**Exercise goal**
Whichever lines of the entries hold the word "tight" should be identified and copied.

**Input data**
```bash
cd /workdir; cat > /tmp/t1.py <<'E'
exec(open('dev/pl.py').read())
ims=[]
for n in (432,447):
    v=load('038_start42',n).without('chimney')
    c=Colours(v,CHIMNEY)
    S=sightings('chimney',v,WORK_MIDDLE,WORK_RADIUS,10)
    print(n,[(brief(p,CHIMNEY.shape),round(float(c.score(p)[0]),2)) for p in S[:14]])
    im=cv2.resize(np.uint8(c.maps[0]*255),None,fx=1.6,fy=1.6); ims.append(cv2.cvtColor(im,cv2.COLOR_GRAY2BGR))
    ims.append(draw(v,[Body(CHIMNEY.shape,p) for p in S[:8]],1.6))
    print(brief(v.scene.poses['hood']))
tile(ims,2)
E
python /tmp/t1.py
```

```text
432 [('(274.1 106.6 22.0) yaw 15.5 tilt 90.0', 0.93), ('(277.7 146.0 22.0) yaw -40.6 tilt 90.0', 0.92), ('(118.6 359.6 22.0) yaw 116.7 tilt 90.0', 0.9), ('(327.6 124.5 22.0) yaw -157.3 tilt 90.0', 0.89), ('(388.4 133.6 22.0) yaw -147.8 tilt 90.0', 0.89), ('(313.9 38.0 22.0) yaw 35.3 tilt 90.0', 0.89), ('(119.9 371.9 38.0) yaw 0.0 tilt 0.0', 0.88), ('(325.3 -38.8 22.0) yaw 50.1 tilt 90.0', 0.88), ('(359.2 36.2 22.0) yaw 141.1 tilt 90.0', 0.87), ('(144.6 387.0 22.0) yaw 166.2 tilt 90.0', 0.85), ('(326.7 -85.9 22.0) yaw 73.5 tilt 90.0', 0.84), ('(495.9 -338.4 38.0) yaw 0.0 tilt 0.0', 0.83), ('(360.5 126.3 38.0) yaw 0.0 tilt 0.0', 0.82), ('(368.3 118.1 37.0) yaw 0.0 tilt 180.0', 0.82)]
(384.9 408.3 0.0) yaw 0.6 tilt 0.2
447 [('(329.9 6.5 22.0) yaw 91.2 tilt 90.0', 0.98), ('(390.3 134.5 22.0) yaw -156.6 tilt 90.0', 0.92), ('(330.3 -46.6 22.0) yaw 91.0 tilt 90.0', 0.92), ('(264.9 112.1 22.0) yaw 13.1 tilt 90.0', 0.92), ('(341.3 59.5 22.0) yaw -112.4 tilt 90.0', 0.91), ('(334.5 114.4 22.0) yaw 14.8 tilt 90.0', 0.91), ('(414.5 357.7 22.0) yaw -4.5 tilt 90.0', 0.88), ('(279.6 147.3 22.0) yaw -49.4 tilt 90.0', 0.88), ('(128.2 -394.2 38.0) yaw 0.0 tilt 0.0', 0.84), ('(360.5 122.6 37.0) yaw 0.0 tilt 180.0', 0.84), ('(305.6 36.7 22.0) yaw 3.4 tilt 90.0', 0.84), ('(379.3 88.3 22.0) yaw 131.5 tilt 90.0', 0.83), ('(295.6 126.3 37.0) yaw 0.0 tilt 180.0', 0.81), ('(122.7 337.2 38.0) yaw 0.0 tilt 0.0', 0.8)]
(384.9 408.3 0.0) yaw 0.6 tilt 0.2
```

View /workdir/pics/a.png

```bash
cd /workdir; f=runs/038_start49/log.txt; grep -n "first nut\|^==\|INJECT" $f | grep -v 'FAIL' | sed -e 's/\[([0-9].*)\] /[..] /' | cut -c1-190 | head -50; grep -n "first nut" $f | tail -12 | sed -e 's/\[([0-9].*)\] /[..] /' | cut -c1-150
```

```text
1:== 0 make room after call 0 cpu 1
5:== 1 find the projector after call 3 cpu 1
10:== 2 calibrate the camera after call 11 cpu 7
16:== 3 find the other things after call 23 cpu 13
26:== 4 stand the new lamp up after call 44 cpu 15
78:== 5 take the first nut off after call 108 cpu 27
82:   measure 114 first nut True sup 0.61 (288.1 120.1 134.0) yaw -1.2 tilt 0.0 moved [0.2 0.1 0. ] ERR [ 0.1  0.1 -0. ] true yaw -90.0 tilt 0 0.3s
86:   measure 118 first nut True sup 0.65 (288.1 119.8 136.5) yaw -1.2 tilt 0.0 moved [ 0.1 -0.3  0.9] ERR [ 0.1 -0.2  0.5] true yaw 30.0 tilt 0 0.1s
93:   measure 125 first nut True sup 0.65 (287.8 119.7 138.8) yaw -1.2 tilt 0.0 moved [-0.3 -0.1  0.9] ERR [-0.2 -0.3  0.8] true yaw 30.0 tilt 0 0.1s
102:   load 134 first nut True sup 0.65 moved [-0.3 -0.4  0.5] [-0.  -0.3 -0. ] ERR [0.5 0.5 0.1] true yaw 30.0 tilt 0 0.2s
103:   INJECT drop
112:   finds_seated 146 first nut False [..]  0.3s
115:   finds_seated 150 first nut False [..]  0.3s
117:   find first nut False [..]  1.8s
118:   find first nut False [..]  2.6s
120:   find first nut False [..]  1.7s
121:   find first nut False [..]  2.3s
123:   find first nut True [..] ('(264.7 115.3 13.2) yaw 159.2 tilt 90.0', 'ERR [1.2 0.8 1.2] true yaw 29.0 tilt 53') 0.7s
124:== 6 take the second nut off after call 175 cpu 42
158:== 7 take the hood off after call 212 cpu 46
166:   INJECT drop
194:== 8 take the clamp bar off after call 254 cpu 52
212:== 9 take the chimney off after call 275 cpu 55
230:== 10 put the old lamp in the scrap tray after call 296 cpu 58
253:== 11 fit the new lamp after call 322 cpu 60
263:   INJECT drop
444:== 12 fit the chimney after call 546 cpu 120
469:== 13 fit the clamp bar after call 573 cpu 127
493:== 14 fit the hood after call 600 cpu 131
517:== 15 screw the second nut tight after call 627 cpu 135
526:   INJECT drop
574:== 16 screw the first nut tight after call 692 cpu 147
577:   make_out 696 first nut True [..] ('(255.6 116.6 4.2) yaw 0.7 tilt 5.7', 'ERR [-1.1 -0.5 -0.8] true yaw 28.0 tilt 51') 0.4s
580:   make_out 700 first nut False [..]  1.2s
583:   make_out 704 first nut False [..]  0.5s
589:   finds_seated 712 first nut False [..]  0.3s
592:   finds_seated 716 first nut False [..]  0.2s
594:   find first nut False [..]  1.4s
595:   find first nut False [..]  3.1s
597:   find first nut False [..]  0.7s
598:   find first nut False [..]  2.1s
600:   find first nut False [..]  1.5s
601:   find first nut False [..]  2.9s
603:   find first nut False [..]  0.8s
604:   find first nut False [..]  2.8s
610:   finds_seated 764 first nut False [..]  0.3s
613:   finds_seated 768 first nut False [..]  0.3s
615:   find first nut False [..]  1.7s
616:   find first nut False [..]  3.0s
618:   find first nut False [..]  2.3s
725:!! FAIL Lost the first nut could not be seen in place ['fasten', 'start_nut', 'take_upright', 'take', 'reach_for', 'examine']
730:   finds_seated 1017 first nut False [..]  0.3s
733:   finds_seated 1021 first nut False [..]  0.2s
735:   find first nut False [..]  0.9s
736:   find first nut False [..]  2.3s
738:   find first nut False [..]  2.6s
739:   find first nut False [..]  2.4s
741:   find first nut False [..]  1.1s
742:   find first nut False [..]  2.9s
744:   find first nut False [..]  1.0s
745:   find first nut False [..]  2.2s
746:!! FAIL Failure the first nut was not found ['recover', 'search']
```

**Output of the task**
517:== 15 screw the second nut tight after call 627 cpu 135
574:== 16 screw the first nut tight after call 692 cpu 147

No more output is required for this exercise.